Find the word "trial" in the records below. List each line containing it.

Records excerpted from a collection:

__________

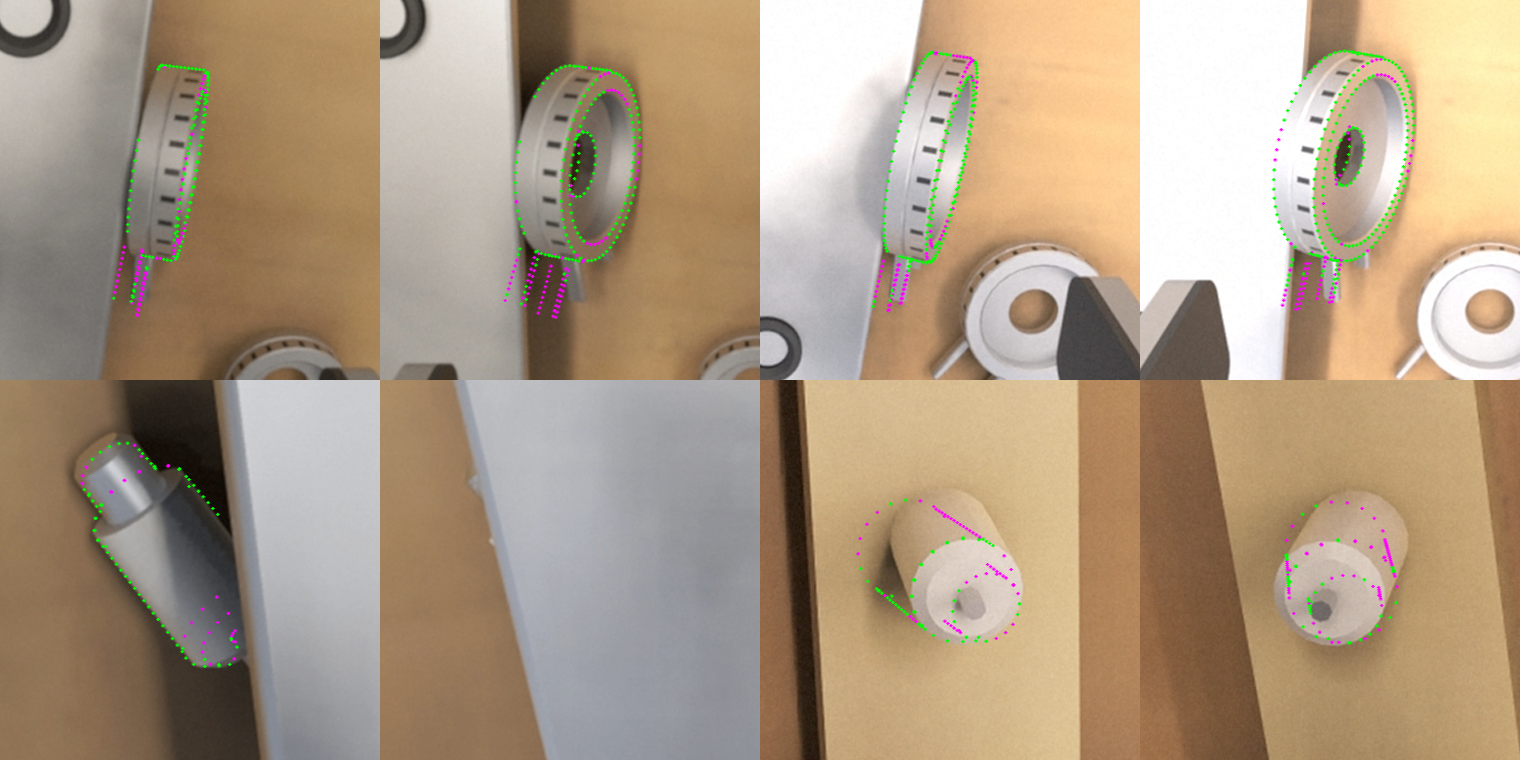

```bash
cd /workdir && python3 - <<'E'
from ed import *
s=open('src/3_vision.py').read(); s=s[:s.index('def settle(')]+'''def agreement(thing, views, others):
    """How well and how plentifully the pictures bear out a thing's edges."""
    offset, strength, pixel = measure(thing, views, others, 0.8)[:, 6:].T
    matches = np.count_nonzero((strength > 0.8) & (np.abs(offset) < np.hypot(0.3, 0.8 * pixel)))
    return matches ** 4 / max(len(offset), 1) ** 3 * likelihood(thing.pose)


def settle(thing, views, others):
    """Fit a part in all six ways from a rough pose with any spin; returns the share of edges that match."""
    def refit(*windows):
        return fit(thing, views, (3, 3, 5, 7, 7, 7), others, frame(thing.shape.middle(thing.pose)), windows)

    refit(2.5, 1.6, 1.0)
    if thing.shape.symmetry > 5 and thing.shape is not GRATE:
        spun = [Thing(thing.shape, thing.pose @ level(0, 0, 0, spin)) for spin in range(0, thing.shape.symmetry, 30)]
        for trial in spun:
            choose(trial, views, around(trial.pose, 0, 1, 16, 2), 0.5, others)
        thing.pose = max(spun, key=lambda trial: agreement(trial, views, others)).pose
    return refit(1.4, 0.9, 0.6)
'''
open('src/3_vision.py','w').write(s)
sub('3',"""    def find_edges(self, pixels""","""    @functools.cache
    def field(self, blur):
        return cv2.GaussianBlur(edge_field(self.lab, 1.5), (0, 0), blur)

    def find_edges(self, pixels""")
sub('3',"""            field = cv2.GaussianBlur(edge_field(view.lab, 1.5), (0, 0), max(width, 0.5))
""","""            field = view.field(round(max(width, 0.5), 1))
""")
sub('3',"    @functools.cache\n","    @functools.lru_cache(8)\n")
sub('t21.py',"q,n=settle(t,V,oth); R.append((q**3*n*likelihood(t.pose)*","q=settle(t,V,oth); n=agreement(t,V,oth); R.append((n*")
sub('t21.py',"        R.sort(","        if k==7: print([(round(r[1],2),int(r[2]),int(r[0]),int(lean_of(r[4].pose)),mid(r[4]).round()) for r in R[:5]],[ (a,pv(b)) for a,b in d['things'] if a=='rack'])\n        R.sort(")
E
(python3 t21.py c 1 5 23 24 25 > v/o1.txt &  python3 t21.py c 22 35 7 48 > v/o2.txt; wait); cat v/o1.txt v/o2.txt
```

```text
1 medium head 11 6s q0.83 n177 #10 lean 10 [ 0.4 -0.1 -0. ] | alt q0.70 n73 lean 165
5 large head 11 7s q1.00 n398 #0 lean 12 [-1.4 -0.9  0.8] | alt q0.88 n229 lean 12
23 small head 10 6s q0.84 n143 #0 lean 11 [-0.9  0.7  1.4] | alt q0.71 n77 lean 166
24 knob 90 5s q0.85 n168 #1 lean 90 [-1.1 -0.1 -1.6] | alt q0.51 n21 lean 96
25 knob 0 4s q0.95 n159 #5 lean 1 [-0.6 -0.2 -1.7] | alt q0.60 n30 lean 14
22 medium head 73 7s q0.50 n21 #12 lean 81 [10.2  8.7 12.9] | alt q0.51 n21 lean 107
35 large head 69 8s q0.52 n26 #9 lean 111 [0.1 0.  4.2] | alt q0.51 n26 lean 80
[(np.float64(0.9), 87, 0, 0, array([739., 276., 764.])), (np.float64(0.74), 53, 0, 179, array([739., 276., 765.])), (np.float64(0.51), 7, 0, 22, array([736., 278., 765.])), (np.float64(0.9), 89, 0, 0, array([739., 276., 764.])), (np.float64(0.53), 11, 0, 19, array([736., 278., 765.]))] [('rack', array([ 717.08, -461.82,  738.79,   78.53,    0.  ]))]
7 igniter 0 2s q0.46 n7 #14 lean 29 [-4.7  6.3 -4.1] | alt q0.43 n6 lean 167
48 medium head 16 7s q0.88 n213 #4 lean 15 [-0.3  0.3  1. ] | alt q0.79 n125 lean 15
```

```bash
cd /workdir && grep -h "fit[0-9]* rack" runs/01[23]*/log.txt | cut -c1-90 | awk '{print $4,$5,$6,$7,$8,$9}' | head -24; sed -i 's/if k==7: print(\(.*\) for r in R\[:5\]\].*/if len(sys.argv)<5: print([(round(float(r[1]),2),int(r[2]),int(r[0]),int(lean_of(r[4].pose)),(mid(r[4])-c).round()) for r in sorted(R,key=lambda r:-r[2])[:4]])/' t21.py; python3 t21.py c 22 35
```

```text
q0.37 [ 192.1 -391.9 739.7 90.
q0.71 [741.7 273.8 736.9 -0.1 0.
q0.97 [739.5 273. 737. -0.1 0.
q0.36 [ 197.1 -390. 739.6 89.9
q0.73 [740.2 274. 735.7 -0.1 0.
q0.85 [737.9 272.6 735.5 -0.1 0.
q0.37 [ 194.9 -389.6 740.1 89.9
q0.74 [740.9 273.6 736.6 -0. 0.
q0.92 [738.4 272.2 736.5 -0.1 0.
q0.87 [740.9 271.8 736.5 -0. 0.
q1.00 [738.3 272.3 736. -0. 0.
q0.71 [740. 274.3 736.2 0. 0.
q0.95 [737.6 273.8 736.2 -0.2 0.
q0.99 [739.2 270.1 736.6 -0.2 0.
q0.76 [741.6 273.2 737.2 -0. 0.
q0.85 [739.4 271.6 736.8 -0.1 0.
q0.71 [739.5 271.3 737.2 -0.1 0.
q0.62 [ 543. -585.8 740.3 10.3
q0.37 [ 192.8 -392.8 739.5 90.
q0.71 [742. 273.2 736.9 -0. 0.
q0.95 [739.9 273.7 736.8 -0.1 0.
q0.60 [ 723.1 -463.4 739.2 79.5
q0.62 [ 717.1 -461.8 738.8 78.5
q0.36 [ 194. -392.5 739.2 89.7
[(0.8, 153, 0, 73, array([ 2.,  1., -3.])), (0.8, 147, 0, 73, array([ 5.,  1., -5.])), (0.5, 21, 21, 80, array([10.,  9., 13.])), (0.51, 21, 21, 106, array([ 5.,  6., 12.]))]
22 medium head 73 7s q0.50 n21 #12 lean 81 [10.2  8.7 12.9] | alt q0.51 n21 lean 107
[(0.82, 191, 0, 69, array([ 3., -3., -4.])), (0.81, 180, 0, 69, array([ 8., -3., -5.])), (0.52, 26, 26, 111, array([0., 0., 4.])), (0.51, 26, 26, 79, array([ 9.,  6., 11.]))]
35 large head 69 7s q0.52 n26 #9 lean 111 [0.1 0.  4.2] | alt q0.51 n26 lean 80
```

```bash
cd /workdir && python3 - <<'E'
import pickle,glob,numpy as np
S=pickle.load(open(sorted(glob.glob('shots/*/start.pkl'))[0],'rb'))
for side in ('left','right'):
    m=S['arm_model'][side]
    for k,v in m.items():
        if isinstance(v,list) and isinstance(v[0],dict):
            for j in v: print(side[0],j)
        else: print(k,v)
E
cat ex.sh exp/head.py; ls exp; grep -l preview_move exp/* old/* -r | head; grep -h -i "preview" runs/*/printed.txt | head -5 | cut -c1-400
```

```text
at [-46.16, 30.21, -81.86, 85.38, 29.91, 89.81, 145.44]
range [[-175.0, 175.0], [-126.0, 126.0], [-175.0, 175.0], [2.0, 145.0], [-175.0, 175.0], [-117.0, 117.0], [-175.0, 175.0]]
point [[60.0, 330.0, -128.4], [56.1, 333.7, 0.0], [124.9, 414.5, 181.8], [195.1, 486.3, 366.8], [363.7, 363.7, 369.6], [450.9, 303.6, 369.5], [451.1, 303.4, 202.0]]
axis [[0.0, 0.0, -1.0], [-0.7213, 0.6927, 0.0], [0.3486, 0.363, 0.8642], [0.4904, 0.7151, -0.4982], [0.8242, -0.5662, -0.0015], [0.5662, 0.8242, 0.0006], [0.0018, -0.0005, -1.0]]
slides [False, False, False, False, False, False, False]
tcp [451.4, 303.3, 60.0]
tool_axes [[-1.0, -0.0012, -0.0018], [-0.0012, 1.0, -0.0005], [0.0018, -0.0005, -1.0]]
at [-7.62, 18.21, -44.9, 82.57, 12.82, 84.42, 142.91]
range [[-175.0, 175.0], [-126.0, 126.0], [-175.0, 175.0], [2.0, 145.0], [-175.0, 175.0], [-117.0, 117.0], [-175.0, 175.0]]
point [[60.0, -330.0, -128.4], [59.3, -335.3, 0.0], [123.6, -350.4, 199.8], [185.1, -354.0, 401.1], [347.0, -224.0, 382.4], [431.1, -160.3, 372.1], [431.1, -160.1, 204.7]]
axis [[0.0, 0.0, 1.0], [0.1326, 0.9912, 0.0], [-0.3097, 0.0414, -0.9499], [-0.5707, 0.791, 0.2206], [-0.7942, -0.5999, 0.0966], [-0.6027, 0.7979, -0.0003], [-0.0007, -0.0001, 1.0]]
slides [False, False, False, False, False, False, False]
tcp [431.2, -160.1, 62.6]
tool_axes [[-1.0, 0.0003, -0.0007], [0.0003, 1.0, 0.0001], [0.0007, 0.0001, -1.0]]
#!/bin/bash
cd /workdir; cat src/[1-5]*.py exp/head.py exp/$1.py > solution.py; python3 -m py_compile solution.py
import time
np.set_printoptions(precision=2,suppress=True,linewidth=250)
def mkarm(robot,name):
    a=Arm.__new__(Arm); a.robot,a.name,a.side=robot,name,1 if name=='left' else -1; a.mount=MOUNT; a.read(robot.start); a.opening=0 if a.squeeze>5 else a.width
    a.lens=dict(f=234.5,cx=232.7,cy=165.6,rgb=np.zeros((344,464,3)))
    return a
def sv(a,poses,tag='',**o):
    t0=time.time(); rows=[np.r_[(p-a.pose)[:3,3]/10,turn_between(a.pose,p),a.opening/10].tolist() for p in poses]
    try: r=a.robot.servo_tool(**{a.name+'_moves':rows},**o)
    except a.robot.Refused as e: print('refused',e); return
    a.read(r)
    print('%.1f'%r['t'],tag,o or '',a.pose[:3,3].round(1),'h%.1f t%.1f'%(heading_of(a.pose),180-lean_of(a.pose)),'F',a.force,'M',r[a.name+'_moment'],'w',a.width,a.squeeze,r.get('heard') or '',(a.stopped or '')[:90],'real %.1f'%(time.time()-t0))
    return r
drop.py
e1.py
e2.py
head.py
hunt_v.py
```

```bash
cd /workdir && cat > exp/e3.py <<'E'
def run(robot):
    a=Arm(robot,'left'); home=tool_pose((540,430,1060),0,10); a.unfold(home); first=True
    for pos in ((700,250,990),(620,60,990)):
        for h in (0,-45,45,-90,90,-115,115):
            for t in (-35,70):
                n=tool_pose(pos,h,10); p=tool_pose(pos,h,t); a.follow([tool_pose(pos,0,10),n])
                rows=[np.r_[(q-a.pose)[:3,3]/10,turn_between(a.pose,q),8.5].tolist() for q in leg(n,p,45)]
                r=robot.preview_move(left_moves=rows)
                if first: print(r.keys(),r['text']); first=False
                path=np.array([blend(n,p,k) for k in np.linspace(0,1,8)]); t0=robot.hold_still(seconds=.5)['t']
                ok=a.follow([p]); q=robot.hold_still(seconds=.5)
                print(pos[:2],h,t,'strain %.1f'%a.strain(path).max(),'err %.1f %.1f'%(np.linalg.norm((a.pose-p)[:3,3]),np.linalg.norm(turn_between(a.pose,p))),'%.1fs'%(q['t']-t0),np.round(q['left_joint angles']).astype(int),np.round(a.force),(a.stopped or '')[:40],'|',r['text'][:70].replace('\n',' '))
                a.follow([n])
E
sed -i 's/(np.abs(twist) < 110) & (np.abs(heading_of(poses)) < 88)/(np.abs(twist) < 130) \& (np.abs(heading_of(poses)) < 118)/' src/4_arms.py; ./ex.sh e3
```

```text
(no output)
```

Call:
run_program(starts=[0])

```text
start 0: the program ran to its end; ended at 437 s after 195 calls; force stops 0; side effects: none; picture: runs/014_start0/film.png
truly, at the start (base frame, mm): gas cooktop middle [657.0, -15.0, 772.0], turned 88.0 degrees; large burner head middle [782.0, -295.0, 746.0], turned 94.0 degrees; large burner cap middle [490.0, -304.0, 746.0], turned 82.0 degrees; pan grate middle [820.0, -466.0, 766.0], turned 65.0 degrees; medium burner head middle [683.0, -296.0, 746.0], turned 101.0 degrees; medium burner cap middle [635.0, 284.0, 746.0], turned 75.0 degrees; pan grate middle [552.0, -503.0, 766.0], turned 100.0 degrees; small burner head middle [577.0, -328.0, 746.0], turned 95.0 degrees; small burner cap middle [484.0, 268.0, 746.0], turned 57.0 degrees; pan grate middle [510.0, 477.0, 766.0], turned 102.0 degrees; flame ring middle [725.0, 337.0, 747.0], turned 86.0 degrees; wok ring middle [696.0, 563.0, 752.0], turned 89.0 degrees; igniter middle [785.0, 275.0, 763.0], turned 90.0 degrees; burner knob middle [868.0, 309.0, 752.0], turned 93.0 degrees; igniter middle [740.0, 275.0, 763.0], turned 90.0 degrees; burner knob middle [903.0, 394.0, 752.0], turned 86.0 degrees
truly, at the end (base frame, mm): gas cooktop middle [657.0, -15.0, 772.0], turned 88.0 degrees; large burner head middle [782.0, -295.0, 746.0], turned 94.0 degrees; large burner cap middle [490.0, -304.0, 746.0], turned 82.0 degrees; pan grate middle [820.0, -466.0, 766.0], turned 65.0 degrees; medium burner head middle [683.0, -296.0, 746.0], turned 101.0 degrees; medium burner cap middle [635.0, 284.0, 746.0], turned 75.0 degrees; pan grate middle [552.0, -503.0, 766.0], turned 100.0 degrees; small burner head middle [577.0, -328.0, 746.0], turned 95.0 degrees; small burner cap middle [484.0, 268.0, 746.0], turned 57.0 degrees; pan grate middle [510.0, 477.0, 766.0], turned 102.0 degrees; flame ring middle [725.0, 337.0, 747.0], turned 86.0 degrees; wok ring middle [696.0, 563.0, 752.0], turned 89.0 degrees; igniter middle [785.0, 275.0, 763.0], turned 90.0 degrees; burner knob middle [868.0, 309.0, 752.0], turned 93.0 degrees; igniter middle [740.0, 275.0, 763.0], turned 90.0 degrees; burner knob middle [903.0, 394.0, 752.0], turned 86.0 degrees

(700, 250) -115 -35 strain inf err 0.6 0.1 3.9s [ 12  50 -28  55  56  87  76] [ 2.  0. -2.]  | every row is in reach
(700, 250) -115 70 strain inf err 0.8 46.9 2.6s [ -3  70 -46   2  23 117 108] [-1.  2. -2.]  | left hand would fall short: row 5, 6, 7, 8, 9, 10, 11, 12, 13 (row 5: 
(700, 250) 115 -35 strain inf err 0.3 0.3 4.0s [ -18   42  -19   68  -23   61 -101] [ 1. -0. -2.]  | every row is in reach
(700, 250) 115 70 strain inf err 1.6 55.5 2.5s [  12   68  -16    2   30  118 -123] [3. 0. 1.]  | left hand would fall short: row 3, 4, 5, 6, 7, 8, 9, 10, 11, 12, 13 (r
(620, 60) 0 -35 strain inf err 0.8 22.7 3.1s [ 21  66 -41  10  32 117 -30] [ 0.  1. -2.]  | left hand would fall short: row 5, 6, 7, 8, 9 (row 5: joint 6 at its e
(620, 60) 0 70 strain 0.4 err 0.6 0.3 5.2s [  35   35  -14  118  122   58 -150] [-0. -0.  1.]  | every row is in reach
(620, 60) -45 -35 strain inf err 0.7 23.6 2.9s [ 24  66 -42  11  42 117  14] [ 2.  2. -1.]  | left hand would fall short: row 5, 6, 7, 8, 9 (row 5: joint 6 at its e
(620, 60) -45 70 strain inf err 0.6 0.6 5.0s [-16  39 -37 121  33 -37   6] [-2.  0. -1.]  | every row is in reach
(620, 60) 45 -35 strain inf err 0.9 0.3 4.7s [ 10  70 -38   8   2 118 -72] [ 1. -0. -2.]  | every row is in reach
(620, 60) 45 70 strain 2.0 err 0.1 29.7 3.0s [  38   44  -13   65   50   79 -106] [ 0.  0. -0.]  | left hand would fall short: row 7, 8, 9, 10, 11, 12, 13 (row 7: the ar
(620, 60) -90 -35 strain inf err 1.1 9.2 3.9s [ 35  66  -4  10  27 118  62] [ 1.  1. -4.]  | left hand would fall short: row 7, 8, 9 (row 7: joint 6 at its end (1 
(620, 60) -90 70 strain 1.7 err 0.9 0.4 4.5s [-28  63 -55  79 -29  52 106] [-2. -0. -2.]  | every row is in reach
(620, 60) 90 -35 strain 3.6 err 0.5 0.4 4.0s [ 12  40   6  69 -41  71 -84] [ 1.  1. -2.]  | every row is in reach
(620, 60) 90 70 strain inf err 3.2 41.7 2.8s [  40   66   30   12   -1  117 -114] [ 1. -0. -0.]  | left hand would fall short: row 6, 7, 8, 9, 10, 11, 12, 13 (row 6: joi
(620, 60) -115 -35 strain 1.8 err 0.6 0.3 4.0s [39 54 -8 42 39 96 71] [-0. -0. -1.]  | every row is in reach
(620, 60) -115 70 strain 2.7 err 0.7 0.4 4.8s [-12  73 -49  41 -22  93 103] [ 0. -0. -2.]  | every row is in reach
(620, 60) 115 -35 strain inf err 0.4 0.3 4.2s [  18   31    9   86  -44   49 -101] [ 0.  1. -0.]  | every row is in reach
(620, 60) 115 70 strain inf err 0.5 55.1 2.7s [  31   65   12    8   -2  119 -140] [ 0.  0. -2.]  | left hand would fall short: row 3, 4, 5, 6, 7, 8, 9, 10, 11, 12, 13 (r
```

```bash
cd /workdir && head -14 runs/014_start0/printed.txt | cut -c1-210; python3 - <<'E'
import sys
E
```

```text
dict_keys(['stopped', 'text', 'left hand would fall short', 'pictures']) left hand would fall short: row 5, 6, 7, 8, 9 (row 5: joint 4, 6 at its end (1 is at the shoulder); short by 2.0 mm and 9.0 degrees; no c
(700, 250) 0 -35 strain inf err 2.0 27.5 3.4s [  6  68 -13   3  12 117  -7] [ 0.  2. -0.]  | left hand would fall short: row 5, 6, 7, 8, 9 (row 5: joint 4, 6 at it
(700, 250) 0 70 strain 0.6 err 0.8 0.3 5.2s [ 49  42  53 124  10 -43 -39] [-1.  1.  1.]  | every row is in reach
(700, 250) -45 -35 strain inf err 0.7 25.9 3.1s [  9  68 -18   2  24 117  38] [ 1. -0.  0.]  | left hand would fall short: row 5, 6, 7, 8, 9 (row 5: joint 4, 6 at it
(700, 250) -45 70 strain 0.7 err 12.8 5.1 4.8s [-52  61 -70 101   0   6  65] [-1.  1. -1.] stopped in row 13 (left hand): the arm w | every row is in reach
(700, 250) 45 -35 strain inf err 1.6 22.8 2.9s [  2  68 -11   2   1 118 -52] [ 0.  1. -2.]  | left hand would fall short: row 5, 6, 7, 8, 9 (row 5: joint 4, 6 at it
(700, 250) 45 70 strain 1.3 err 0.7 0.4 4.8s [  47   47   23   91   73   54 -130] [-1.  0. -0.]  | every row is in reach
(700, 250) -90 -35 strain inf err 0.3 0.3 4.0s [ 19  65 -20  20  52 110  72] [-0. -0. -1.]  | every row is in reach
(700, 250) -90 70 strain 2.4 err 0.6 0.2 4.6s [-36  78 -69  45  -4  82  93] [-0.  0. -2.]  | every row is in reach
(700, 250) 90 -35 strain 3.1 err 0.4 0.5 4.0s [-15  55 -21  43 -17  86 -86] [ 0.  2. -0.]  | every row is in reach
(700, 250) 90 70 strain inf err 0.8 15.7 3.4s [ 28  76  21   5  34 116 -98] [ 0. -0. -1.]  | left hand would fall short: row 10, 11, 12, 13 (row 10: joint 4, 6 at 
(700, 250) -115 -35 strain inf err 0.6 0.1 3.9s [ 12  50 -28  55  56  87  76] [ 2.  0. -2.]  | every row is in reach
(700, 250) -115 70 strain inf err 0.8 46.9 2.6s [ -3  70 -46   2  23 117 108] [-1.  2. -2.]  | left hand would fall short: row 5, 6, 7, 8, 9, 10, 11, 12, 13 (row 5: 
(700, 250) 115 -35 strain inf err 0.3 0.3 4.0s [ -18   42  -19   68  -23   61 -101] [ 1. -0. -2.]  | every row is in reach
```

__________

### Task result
        for trial in spun:
            choose(trial, views, around(trial.pose, 0, 1, 16, 2), 0.5, others)
        thing.pose = max(spun, key=lambda trial: agreement(trial, views, others)).pose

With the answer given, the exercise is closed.